7. Song of Spider-Man: The Inside Story of the Most Controversial Musical in Broadway History by Glen Berger (started 11/1; finished 12/21): B

 

 I turned my attention to this novel, well past its prime reading period, for the same reason I did Don't Look Up: because it was mentioned on a podcast I listen to. In this case, the podcast host mentioned that writer Glen Berger—who had been one of the primary writers of the Broadway play—pulls no punches, and really dishes regarding the famous people involved in the process. This would include the apparently megalomaniacal yet undeniably talented director Julie Taymor, and ridiculously busy musicians Bono and Edge from U2, who composed the original music.

 

The surprise of this book, to me, was finishing it to discover it had been published, in the fall of 2013, when Spider-Man: Turn Off the Dark was still defying expectations and continuing to run on Broadway two and a half years after an official opening that had occurred after three widely publicized delays and an unprecedented six and a half months of previews. I really had expected to read a book that was published after the show had closed. Instread, ironically, after the book ends on a somewhat cynical yet hopeful note about the show's future, the show actually closed on January 4, 2014—less than two months after the book was published. 

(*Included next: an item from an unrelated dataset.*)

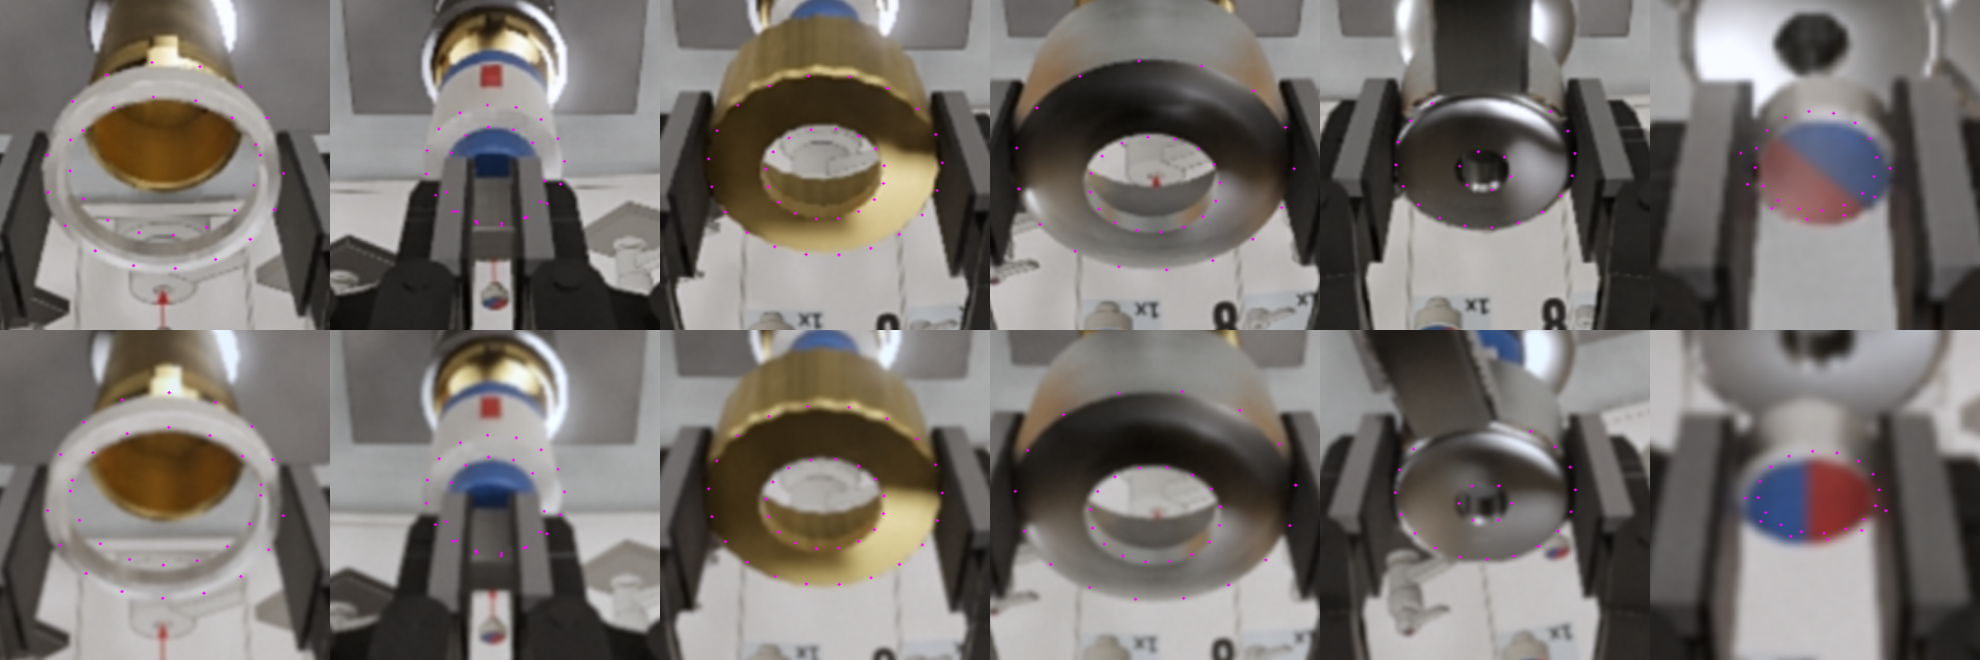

And boy, does this book go through several years of juicy celebrity drama—plus a whole lot of drama among behind-the-scenes people, including everything about how a couple of notoriously horrible injuries occurred during previews. This book would obviously have far greater relevance if read in, say, the fall of 2013; it's easily eight years past its prime. But, while even Glen Berger kind of allows for how it's just his one perspective and can thus be taken with a grain of salt, it makes for a petty compelling read.